После этого неожиданного обеда мы домыли последнюю машину, и нас отпустили. Расходились мы с Юркой по домам в детской уверенности, что ничего плохого нам и дальше от немцев не будет.
А дома меня ждали уже в панике, и тому были свои причины. Не всех кормили в тот день немецким обедом...
У нас дома много лет стояла в буфете бутылка вина, о назначении которой и причинах такого долгого хранения я не раз пытался дознаться. Родители улыбались и отвечали нечто невразумительное. Став постарше, начал подозревать, что хранят ее к какому-то неординарному семейному торжеству. Может быть, к моему совершеннолетию. Или к серебряной свадьбе родителей. Так вот, решилась судьба вина очень просто.

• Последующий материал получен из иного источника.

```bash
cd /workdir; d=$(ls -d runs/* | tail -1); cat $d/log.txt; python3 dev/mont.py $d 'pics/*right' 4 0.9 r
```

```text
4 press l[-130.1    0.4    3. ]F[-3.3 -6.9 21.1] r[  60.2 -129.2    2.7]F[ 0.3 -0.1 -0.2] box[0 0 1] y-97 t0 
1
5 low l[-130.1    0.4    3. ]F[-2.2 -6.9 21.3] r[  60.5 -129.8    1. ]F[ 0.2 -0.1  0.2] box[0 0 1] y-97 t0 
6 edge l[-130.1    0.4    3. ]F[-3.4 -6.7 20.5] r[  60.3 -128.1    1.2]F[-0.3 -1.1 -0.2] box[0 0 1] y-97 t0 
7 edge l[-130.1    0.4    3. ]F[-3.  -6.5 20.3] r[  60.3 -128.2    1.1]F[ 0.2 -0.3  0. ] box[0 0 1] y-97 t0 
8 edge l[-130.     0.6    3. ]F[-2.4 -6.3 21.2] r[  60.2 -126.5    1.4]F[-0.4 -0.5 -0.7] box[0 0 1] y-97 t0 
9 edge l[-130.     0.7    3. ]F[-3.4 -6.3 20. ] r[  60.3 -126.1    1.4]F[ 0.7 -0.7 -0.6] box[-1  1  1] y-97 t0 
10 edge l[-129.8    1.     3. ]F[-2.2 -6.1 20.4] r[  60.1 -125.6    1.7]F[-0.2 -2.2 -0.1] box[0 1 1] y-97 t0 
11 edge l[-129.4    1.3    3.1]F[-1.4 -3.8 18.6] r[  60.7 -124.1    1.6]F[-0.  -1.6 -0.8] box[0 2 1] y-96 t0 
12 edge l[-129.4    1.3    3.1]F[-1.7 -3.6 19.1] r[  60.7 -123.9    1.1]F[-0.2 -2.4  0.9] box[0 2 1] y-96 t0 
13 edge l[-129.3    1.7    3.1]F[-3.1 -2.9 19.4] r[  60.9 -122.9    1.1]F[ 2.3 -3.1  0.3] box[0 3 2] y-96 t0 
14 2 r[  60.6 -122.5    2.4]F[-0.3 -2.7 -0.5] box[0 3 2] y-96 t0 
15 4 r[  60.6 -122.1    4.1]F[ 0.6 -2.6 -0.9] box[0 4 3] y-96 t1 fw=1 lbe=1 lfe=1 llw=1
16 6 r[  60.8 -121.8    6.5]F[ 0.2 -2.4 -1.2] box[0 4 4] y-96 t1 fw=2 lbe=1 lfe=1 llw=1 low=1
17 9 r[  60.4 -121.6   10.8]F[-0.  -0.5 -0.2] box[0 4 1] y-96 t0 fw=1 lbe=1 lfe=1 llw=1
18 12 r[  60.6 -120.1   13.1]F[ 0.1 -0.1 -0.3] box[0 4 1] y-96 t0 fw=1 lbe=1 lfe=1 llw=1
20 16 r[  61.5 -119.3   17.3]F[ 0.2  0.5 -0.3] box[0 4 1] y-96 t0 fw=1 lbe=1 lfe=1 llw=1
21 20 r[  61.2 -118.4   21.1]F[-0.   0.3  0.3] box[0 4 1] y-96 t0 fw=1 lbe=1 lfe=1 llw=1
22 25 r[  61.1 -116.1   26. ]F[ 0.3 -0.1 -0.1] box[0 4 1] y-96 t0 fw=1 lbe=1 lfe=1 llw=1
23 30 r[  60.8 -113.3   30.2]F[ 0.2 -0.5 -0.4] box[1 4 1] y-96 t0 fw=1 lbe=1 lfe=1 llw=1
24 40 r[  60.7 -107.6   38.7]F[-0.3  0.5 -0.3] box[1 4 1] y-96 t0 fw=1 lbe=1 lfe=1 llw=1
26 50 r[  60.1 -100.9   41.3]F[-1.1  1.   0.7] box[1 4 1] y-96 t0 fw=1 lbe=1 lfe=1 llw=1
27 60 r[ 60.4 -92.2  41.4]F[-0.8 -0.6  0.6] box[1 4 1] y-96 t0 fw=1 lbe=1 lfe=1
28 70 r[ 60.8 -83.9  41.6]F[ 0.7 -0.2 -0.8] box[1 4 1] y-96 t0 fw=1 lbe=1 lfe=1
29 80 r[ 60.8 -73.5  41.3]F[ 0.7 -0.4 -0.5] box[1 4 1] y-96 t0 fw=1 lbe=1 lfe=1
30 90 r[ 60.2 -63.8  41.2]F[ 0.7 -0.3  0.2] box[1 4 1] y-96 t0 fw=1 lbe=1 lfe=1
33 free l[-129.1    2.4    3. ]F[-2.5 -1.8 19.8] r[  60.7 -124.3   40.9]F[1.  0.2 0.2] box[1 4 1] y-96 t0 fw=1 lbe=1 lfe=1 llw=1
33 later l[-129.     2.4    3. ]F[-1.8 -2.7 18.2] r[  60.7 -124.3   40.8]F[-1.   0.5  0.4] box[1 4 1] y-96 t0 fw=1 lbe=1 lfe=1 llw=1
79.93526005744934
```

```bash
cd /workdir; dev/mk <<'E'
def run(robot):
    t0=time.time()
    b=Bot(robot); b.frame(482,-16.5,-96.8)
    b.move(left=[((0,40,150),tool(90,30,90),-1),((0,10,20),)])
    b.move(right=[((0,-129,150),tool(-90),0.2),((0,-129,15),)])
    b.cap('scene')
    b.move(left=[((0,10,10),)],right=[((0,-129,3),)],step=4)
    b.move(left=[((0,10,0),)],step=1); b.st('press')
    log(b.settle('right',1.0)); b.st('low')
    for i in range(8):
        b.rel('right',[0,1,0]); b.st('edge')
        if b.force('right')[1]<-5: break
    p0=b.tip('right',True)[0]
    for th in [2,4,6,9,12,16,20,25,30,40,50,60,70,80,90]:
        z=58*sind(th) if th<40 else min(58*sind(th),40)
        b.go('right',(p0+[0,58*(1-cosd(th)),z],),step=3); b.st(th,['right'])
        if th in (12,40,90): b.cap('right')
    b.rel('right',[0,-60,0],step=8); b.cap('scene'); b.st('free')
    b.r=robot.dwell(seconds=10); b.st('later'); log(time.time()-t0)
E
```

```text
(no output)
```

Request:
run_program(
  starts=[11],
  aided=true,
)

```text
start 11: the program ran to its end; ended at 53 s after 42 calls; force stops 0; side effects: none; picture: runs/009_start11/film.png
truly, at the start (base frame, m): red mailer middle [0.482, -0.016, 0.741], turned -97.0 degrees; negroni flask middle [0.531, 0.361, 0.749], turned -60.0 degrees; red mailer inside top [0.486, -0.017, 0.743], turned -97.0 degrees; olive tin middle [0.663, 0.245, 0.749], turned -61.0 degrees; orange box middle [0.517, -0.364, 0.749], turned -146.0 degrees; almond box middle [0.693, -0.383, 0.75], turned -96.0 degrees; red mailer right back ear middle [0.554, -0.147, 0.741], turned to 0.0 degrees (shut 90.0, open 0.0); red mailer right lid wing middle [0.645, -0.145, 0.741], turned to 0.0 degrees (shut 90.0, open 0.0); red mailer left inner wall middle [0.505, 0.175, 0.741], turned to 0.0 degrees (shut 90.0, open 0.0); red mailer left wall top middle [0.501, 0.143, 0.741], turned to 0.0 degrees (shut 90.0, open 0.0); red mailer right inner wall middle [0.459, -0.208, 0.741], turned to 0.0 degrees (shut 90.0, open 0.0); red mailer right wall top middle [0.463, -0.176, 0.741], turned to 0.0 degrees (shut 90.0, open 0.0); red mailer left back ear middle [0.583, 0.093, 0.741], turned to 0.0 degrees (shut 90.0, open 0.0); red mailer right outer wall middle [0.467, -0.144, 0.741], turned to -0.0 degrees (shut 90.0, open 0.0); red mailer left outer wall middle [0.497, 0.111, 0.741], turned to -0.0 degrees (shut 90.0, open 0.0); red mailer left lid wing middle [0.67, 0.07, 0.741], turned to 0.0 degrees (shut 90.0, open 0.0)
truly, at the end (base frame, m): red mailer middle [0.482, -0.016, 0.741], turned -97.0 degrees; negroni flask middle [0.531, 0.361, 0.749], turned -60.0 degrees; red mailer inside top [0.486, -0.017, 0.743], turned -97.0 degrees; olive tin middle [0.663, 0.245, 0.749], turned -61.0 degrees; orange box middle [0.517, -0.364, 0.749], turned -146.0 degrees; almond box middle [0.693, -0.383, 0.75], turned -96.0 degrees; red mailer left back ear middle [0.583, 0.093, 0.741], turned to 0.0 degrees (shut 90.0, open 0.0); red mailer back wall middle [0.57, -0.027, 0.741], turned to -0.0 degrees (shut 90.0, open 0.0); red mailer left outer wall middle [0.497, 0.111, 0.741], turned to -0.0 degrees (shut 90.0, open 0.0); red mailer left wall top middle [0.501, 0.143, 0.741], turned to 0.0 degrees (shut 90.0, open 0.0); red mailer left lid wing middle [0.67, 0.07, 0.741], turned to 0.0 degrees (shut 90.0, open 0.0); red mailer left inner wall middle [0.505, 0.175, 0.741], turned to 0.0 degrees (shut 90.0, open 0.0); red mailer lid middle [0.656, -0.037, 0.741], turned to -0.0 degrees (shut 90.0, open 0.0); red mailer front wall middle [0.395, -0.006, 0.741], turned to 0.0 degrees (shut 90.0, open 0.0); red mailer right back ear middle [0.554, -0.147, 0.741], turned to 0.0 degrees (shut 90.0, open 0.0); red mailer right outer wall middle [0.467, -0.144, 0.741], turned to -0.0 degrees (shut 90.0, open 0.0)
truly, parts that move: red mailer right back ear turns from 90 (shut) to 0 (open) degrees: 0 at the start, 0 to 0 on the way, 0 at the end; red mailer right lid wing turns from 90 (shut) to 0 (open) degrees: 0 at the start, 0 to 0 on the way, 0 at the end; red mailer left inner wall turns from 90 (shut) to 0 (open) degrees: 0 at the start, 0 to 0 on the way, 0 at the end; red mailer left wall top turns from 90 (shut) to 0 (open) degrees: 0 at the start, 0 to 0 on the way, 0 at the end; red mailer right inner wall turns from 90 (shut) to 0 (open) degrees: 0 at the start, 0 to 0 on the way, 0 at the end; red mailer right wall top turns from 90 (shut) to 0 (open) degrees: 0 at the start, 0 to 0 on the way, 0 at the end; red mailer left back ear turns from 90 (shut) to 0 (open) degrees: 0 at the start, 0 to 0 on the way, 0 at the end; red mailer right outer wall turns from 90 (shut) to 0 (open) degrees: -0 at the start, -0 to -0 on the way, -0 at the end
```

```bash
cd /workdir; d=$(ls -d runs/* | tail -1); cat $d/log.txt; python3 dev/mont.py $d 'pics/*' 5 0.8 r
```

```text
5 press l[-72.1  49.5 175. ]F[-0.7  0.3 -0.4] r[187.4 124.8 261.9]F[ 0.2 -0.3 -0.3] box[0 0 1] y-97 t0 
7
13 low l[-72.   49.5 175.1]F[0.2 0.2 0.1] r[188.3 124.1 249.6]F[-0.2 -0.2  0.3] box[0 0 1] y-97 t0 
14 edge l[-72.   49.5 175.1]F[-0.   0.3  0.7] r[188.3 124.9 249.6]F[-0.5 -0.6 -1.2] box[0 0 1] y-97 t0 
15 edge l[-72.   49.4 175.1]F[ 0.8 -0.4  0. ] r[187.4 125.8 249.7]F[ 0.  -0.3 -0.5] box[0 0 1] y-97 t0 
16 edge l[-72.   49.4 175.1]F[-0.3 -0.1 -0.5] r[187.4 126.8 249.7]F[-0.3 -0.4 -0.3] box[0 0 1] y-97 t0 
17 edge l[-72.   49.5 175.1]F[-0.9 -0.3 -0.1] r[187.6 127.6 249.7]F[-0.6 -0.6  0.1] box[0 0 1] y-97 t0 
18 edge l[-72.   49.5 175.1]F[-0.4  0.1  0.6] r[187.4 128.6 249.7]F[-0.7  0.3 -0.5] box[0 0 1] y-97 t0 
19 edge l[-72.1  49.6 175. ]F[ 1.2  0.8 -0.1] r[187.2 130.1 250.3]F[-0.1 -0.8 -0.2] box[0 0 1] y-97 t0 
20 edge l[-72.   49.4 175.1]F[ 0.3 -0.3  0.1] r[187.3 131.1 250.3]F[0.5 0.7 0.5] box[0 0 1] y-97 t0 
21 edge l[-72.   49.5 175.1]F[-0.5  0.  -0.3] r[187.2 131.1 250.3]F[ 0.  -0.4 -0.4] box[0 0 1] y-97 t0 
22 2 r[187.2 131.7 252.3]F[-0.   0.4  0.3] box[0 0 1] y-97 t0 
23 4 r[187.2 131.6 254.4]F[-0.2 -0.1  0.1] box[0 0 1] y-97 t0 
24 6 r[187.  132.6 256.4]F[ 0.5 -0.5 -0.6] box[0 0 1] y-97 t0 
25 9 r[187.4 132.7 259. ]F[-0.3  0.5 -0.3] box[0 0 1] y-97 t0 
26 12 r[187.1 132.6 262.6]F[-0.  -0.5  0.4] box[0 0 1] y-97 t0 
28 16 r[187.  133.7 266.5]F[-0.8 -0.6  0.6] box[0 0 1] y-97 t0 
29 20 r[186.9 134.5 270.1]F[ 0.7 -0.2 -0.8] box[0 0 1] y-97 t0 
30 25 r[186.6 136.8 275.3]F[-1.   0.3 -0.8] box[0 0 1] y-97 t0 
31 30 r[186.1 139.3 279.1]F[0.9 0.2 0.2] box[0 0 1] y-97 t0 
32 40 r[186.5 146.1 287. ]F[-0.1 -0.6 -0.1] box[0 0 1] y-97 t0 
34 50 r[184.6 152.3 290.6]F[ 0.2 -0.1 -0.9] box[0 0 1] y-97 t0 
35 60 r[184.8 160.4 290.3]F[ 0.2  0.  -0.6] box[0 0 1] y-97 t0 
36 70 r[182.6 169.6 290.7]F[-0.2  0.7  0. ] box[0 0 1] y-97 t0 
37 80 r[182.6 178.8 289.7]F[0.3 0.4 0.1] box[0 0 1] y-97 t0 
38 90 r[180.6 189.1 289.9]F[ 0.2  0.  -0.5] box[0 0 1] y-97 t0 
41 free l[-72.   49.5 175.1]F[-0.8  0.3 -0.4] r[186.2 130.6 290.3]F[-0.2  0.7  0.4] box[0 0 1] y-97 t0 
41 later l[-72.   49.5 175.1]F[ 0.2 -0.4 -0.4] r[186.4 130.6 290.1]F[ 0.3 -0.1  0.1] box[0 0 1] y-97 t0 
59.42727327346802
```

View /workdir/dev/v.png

Немецкие солдаты, ходившие в тот день по квартирам нашего дома "с обыском", обнаружили его и унесли - так сказать, реквизировали на военные нужды заодно с какими-то попавшимися им на глаза припасами: сахар там был, бутылка постного масла...
А из соседней квартиры уже выгнали семью Абрама Ефимовича, и они ушли жить в подвал.
Перед войной отец был уже довольно известным в городе адвокатом. И у нас дома случались посещения бьющих челом просителей с приношениями. Отец обычно кипятился, пытался выпроводить ходоков; бабушка его урезонивала - раз уж имеешь с ними дело, не обижай людей. Это, дескать, не взятка, а благодарность; только объясни им, что платить гонорар в юридическую консультацию им все равно придется.
Так вот, через несколько дней после того "обыска", рано утром раздался настойчивый стук в дверь. Все переполошились, бабушка пошла открывать, и в квартиру ввалились три или четыре гражданки разного, в том числе юного, возраста, во главе со здоровенной теткой, укутанной в пуховый платок. В руках у тетки - корзинка с припасами. Тетка бухается в ноги отцу и голосит: "Ой, Борис Сергеич, ой, батько ридный, рятуйте! (Спасайте, по-украински.) Гришку забралы!"
Тетку с трудом подняли с колен и стали расспрашивать. Прежде всего: кто забрал? "Полицаи..." Выясняется, что Гришка - это теткин сын, уже дважды побывавший в подзащитных у моего родителя по причине нанесения гражданам телесных повреждений. И вот недавно Гришка опять напился и набил морду соседу. А брат соседа, "як нимци прыйшлы", пошел служить к ним в "украинську полицию". Сосед нажаловался брату, и вот - "другый день, як Гришки нэмае...".
Довольно долго отец, чуть не плача, объяснял тетке: поймите, пожалуйста, я теперь никто, ни милиции, ни суда больше нет, ко мне тоже приходили с обыском... А та повторяла и повторяла свое. Так и ушла, наверное, в надежде, что адвокат, защитник, поможет буяну Гришке выпутаться и на этот раз.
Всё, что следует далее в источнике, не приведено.